Architecture
Resilience Patterns
Resilience is the ability to keep serving users, degrade safely, and recover quickly when dependencies fail. Design it into service behavior, not only infrastructure.
Failure-first design
For each critical dependency, document:
- What happens when it is slow?
- What happens when it is unavailable?
- What data can be stale?
- What user action should be blocked, queued, or degraded?
- How do operators detect and mitigate the failure?
Common patterns
- Timeouts to prevent hung requests.
- Retries with jitter and bounded attempts.
- Circuit breakers for failing dependencies.
- Bulkheads to isolate resource exhaustion.
- Queues for async smoothing and backpressure.
- Idempotency keys for retried writes.
- Read-through or write-through caches where consistency allows it.
- Feature flags to disable risky paths quickly.
Recovery objectives
Define recovery objectives per capability, not only per system.
- RTO: how quickly service must recover.
- RPO: how much data loss is acceptable.
- SLO: what reliability users should expect.

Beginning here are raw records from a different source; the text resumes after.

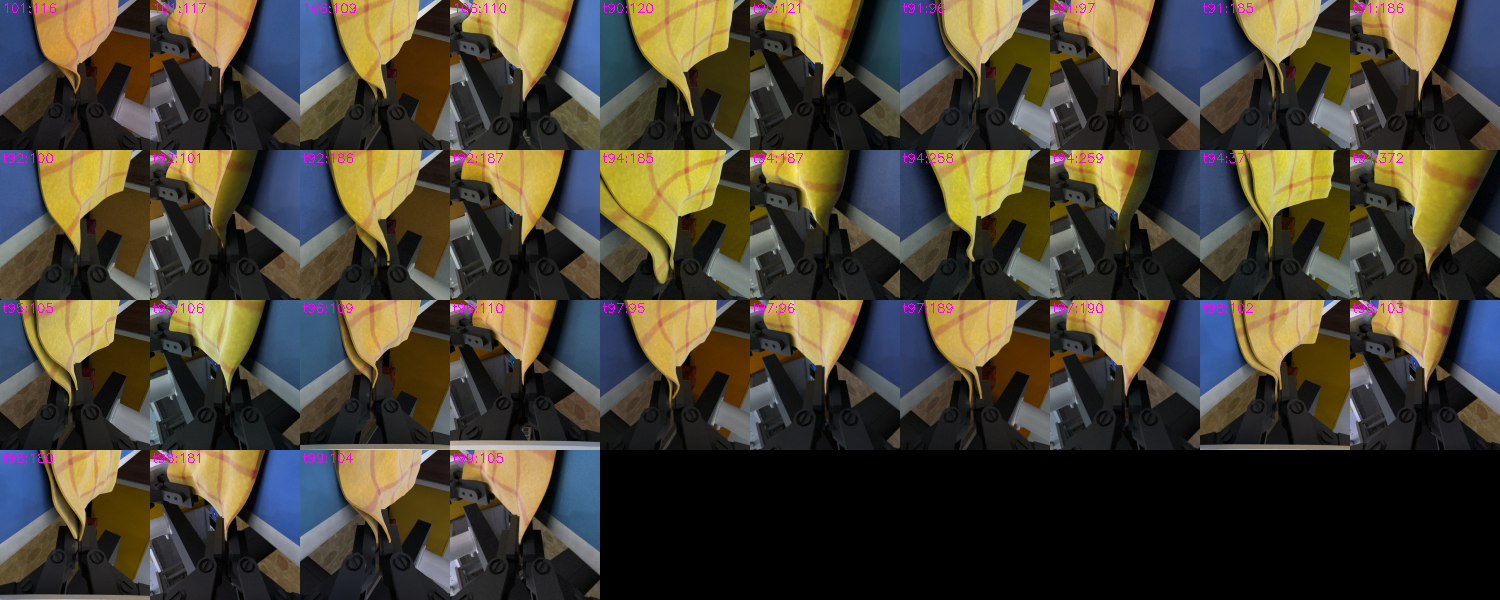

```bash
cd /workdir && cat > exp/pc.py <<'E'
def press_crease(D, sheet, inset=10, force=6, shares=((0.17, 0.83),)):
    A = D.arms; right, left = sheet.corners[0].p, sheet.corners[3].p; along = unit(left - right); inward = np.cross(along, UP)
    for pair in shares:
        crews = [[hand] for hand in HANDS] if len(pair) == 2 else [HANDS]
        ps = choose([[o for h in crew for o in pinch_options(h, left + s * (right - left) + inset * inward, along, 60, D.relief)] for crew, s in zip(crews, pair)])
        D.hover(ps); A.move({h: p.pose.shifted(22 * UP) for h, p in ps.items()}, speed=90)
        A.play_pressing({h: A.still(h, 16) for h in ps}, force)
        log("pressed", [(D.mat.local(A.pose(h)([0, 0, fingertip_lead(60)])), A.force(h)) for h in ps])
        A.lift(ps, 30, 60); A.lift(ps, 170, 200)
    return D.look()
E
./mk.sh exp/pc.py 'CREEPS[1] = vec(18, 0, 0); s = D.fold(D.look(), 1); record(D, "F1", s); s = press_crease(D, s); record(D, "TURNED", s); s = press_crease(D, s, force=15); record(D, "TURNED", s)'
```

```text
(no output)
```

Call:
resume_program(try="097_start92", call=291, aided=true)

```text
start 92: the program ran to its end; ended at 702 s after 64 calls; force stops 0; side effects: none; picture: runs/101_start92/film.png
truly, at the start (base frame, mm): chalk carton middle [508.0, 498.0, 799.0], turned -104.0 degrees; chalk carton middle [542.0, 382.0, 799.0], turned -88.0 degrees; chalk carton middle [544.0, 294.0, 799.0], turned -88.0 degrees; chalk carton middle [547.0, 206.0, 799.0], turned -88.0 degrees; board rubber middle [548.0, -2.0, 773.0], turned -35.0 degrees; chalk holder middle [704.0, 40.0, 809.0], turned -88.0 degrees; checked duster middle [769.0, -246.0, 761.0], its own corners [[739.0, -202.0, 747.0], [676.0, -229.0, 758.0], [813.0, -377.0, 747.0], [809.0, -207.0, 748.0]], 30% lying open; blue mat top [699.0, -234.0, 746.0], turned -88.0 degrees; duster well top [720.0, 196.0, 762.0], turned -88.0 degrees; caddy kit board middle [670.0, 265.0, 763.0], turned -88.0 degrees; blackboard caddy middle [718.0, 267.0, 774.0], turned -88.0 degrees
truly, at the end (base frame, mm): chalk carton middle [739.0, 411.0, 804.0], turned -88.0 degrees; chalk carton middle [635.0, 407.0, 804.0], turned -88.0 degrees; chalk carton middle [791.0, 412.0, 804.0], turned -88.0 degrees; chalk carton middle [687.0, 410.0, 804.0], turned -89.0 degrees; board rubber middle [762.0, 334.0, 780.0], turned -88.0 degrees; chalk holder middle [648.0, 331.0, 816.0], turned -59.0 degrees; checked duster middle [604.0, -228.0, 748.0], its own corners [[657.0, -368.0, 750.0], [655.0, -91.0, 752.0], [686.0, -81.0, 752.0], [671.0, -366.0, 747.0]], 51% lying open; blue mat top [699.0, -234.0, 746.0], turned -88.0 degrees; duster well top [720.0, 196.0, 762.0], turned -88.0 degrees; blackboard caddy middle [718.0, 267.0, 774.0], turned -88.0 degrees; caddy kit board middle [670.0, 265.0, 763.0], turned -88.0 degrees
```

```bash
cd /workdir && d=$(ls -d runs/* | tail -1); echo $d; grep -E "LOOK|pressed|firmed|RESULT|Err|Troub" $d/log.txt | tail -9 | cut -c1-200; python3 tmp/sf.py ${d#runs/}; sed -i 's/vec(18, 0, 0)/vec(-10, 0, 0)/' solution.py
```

- Error budget: how much unreliability can be spent.
Dependency map
Testing resilience
Test failure modes before incidents force the test.
- Kill dependencies in lower environments.
- Run restore tests for critical data stores.
- Verify alert routes and escalation paths.
- Exercise rollback and feature flag controls.
- Simulate queue buildup and replay behavior.
Chaos testing is useful only after basic observability, ownership, and rollback paths exist.